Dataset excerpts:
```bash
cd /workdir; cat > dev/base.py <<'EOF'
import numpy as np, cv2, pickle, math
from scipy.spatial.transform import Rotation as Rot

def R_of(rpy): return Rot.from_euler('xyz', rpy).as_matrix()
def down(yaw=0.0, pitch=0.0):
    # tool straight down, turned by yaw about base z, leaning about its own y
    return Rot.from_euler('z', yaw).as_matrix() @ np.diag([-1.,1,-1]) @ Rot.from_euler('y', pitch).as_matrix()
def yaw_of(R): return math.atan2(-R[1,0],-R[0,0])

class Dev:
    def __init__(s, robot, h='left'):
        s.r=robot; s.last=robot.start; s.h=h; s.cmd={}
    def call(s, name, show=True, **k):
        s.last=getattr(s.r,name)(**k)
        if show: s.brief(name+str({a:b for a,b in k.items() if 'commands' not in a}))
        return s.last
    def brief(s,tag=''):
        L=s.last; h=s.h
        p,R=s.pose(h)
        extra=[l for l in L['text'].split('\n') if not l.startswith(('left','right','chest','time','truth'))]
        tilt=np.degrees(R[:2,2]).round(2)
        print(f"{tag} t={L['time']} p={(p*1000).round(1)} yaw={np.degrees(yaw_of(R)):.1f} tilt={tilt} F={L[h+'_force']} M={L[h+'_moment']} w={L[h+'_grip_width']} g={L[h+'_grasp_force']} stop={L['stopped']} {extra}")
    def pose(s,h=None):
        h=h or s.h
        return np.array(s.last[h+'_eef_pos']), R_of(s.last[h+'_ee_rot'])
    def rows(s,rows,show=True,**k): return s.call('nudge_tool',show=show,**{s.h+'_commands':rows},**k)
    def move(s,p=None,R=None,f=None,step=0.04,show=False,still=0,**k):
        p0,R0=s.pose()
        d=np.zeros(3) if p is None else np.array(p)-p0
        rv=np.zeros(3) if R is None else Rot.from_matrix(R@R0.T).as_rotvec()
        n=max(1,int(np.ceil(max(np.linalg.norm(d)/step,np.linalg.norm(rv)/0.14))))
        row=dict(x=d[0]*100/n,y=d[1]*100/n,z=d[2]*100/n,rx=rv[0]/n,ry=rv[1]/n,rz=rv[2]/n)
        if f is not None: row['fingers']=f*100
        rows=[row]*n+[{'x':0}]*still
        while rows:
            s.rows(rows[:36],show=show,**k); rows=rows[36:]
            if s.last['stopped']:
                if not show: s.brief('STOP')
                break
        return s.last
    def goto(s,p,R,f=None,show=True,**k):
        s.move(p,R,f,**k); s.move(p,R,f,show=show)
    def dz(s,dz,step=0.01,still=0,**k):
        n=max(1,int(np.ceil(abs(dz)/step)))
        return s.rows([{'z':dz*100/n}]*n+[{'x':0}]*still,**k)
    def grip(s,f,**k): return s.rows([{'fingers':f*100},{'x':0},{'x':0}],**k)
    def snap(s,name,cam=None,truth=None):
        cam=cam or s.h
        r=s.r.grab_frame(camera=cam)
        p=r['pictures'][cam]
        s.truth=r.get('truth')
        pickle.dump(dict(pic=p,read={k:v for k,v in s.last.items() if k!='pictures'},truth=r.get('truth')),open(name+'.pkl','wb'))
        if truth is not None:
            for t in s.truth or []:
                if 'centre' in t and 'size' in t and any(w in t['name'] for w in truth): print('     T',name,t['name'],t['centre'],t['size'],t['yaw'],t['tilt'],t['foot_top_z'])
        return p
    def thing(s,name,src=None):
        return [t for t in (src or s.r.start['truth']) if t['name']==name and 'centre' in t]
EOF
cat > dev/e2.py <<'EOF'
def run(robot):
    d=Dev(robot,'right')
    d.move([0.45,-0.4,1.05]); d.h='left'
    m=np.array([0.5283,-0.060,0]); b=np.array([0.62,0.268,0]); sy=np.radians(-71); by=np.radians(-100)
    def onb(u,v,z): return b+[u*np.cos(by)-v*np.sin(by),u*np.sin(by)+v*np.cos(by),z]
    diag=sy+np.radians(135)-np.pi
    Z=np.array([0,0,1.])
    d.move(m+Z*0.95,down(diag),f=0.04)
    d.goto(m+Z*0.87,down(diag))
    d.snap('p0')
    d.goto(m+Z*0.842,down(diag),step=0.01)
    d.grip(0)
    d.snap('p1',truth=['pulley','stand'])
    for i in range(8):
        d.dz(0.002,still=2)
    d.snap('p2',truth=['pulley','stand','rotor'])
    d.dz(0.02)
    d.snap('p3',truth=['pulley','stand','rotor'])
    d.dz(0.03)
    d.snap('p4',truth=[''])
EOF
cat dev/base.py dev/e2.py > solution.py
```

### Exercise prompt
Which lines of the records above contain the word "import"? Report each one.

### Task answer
import numpy as np, cv2, pickle, math
from scipy.spatial.transform import Rotation as Rot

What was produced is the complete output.